Os tucanos são os principais aliados do presidente e comandam quatro ministérios, incluindo o responsável pela articulação política.

Se na primeira denúncia o PSDB rachou, mas se inclinou levemente a favor de Temer (22 votos a 21), dessa vez o jogo virou: foram 23 votos contra o peemedebista e 20 a favor.

A mudança se deve à ausência de deputados que votaram na primeira denúncia, aliado à presença de outros que, em agosto, não compareceram -como Shéridan (RR), que nesta quarta votou a favor da denúncia.

Ficaram ao lado de Temer o grupo de Aécio Neves (PSDB-MG), que teve o mandato restabelecido pelo Senado com a decisiva ajuda do Palácio do Planalto. Como em agosto, o grupo ligado ao governador Geraldo Alckmin se colocou em peso contra o presidente da República, além da ala jovem do partido.

Mal terminou a votação, o grupo tucano que defende o desembarque do governo começou a comemorar o resultado. Embora ainda seja um placar apertado, a margem de três votos fortalece o presidente interino da sigla, o senador Tasso Jereissati (CE).

O senador cearense disparou ligações a aliados logo após a conclusão da votação dizendo que a ala governista do partido não tem motivo para dizer que é majoritária.

No PMDB, Temer teve dois votos a menos (51 agora) e viu se manterem os seis contrários. No PSD e DEM, outros dois importantes aliados, as perdas foram de três e dois votos, respectivamente.
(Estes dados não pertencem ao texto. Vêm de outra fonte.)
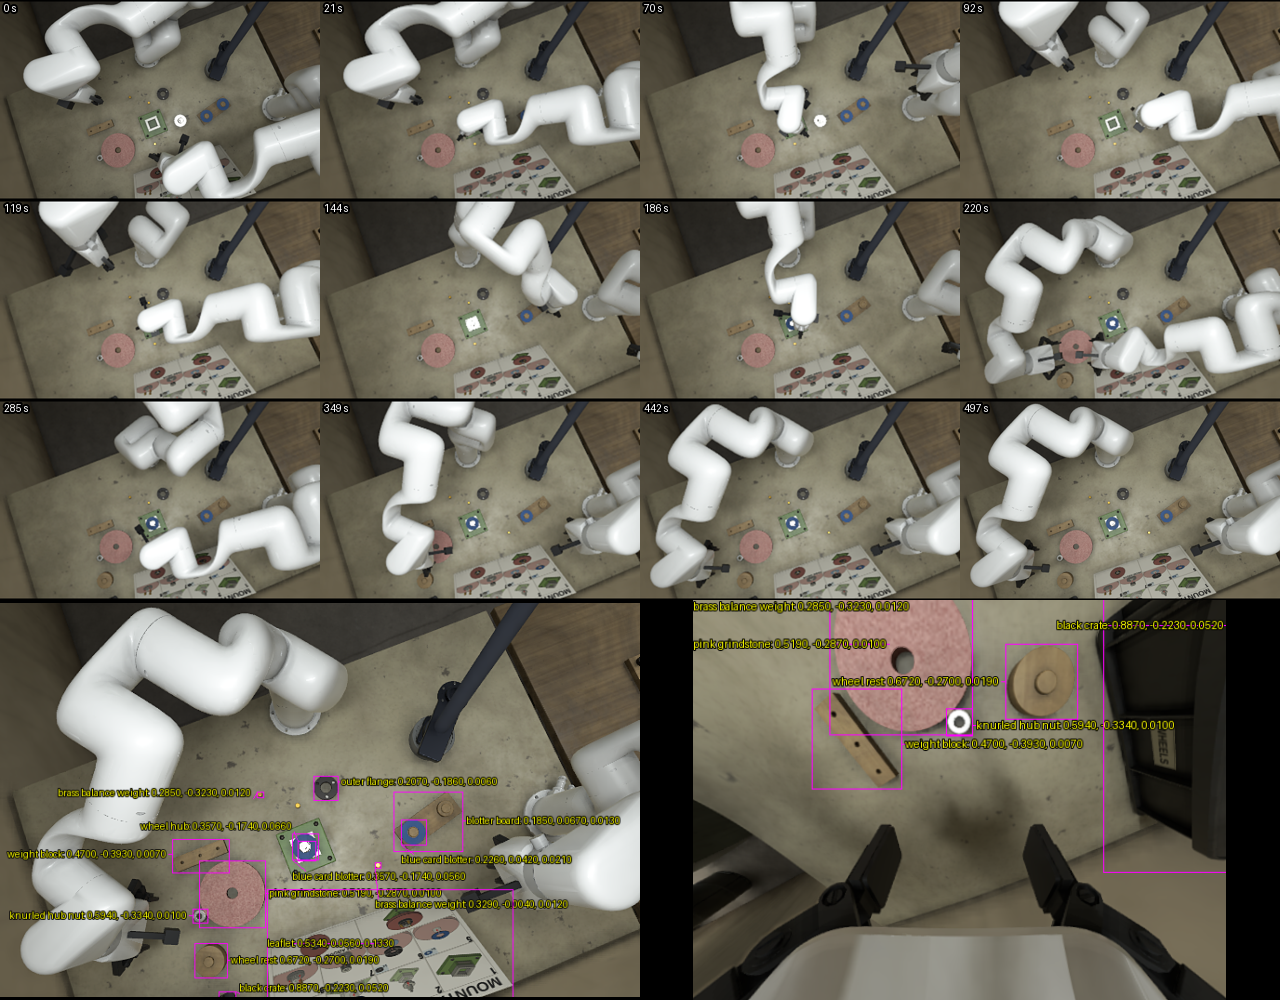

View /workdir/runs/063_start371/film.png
O PSD controla as Comunicações, com Gilberto Kassab, e elevou de 14 para 18 os votos contrários ao Planalto. Três dos deputados da legenda viraram o voto contra o Planalto da primeira para a segunda denúncia, a maior mudança entre todas as siglas.

A lista de motivos apontada pelos líderes partidários para a redução de votos a favor de Temer inclui promessas da primeira denúncia que não foram cumpridas, principalmente no loteamento de cargos federais e na liberação de verbas para os redutos eleitorais dos deputados, além do desgaste de defender uma gestão com uma das piores avaliações populares da história.